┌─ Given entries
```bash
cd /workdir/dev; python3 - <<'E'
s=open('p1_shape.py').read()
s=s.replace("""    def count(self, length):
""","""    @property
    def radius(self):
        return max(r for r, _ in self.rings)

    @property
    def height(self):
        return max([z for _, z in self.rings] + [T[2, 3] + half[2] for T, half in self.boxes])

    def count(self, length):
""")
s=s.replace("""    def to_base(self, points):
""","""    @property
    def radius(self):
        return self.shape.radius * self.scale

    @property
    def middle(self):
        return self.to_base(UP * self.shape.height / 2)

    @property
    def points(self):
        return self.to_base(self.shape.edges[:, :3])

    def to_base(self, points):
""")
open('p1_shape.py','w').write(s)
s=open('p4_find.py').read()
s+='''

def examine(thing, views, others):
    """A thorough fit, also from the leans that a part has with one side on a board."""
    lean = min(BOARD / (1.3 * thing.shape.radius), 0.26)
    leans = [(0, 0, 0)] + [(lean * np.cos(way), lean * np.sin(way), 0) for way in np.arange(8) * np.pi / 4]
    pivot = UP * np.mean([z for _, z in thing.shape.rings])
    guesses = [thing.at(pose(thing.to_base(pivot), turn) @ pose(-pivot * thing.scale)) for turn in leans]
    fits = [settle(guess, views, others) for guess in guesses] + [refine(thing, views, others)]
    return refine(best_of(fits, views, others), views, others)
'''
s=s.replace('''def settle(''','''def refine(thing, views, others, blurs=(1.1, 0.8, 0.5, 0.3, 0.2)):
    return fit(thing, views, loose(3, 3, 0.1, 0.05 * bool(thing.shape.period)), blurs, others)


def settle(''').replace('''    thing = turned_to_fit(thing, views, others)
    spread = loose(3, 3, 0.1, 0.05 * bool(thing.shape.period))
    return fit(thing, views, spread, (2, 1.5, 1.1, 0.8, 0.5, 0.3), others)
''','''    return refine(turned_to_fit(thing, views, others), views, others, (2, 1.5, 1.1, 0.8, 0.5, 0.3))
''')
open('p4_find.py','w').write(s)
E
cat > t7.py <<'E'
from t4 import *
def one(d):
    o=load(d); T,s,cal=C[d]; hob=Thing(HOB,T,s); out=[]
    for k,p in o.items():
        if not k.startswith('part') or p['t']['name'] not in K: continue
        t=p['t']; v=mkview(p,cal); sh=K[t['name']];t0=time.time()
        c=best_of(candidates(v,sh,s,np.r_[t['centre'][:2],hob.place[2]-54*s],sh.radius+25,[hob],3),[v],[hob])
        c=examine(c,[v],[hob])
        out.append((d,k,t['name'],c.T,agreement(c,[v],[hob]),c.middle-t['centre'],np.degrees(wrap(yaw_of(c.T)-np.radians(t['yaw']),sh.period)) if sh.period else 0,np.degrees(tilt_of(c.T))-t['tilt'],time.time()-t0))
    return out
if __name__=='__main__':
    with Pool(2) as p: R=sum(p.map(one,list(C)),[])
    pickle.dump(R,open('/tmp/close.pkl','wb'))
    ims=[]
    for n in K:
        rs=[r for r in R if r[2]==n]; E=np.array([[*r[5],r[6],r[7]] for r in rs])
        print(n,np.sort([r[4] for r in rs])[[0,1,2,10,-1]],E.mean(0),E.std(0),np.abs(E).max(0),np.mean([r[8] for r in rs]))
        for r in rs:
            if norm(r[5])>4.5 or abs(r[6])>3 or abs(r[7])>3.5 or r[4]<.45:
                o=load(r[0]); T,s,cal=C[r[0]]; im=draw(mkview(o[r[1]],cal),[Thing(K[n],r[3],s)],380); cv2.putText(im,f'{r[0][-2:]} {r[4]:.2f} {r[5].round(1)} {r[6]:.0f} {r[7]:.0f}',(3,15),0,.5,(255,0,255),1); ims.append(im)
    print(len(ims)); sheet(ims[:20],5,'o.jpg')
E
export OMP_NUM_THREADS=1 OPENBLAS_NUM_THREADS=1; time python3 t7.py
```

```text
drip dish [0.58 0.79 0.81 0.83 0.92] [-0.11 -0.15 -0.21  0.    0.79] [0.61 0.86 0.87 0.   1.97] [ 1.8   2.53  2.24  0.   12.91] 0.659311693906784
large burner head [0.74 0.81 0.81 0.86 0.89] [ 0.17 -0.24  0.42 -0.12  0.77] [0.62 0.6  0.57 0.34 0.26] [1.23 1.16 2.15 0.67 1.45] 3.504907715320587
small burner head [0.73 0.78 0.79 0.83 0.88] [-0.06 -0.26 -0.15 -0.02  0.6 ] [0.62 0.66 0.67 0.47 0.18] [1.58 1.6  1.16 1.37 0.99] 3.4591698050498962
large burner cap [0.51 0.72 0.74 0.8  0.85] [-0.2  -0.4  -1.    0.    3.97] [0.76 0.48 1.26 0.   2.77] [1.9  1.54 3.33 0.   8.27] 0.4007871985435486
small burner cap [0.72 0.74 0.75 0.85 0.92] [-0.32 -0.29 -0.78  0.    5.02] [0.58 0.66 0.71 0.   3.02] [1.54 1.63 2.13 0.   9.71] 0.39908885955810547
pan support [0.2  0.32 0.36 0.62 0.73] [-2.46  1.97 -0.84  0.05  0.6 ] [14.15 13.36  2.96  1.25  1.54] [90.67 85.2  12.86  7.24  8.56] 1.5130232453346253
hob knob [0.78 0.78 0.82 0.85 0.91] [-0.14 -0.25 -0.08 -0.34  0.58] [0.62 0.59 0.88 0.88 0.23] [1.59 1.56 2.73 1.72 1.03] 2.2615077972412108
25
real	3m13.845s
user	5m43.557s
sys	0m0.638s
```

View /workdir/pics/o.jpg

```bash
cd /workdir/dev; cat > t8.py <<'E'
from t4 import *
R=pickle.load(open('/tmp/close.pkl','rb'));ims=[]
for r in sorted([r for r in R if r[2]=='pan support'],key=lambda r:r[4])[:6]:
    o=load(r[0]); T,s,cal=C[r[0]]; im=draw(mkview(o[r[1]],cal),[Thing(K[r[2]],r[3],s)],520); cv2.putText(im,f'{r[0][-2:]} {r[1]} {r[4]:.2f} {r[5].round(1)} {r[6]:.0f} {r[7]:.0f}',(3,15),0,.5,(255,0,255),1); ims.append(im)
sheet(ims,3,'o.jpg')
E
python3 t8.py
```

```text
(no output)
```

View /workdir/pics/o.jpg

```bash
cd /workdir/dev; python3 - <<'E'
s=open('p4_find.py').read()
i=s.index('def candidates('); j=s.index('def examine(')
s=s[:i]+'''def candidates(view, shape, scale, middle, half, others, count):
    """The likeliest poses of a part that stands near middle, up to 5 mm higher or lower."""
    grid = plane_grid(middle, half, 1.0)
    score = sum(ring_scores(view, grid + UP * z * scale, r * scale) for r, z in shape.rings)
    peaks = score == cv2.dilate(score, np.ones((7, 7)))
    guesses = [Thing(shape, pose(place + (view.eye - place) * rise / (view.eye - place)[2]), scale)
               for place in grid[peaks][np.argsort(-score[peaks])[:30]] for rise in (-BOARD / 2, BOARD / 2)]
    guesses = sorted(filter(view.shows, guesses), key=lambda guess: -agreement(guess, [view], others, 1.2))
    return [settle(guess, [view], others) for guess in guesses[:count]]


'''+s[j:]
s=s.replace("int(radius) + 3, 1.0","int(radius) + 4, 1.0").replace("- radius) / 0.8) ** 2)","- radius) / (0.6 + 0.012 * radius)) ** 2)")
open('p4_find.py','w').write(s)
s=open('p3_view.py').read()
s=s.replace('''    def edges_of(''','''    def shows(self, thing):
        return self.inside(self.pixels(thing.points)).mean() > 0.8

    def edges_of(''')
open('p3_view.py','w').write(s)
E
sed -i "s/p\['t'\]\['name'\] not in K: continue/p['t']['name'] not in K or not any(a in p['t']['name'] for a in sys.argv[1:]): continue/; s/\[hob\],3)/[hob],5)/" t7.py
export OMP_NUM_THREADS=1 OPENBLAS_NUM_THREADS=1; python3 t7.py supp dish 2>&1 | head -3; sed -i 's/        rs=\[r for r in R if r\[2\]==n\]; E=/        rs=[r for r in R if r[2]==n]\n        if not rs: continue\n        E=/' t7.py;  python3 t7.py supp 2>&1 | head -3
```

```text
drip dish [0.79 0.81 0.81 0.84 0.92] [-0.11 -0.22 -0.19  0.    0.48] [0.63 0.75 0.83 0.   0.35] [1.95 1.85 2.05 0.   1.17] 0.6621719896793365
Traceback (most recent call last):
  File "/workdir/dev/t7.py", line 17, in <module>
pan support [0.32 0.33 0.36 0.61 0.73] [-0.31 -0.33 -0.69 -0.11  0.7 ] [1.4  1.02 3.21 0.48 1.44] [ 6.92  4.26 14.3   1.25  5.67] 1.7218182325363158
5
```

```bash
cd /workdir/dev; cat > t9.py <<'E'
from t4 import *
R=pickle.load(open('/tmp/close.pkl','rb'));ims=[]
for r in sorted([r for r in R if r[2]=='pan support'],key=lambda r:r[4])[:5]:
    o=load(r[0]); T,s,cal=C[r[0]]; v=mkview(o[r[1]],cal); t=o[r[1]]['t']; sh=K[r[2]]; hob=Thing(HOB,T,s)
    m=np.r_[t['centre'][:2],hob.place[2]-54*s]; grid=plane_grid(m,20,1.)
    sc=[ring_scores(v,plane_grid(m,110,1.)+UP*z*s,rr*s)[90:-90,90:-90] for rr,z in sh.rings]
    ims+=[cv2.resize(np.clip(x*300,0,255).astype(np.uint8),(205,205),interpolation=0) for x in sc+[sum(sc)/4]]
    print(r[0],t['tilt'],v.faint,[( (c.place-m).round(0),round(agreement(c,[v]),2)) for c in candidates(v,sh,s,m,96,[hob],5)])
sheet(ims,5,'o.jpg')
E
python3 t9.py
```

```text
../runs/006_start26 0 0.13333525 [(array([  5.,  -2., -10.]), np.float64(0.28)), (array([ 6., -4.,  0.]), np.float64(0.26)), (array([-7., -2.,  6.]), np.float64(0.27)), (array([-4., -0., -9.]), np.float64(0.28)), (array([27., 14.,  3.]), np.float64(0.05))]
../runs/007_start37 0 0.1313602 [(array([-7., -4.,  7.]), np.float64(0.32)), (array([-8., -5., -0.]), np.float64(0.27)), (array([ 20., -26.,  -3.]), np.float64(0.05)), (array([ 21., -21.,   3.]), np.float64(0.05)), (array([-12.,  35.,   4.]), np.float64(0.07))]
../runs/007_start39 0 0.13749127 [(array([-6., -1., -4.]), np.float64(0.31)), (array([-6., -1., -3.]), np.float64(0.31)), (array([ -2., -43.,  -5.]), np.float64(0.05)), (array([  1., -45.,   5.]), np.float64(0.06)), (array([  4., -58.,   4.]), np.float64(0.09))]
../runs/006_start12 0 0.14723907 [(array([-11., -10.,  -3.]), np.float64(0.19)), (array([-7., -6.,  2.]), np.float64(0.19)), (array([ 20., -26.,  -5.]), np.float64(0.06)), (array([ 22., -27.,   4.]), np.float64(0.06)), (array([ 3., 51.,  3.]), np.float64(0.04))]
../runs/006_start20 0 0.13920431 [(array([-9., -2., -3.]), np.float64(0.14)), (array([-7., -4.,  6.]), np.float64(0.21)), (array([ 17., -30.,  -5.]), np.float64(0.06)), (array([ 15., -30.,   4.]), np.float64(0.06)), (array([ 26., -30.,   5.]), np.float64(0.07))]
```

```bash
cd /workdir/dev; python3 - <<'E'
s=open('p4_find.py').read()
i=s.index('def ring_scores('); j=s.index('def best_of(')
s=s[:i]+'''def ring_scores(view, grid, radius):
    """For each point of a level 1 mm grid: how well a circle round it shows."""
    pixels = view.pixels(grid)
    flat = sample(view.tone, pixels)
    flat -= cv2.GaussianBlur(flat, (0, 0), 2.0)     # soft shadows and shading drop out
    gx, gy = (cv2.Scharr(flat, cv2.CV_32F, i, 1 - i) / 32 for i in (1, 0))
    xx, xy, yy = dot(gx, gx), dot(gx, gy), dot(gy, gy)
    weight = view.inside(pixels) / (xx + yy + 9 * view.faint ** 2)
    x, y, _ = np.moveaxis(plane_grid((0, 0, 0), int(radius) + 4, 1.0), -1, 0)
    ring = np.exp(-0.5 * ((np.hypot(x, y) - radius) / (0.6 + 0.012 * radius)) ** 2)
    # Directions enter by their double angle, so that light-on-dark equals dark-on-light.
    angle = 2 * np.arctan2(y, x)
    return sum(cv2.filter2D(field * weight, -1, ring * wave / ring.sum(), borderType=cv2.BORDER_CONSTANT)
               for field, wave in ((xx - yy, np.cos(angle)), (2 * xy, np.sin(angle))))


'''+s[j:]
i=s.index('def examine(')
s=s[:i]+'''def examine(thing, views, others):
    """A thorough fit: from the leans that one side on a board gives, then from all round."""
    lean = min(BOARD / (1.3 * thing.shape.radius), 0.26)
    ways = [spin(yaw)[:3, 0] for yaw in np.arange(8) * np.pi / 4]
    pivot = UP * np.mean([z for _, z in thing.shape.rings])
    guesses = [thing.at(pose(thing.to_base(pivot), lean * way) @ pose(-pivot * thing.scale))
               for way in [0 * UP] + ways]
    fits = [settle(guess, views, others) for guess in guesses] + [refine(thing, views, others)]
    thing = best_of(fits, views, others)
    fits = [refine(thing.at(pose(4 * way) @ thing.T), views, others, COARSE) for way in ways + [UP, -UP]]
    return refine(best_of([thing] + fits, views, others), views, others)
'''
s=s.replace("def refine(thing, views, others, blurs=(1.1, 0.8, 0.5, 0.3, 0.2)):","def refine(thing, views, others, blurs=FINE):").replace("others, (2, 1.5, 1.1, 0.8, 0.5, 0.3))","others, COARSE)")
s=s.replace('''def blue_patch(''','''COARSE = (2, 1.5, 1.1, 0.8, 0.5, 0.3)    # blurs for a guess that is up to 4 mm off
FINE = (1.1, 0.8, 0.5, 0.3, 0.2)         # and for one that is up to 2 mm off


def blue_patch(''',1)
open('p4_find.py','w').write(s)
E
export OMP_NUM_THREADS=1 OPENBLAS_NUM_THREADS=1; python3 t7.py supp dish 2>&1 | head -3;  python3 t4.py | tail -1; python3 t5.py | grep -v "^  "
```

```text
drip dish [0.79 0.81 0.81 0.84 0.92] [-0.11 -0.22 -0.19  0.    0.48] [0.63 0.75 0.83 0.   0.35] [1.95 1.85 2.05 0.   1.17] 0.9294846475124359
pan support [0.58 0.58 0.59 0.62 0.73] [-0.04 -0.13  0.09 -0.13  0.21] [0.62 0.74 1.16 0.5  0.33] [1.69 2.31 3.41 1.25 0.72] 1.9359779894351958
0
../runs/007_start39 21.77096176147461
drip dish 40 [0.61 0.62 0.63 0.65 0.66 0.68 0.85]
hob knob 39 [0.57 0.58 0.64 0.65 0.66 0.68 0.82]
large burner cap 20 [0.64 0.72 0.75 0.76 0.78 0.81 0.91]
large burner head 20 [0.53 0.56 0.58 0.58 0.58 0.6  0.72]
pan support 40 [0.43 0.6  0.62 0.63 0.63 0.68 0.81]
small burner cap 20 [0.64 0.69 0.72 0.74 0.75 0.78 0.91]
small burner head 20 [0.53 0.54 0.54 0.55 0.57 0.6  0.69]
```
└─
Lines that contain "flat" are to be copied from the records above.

    flat = sample(view.tone, pixels)
    flat -= cv2.GaussianBlur(flat, (0, 0), 2.0)     # soft shadows and shading drop out
    gx, gy = (cv2.Scharr(flat, cv2.CV_32F, i, 1 - i) / 32 for i in (1, 0))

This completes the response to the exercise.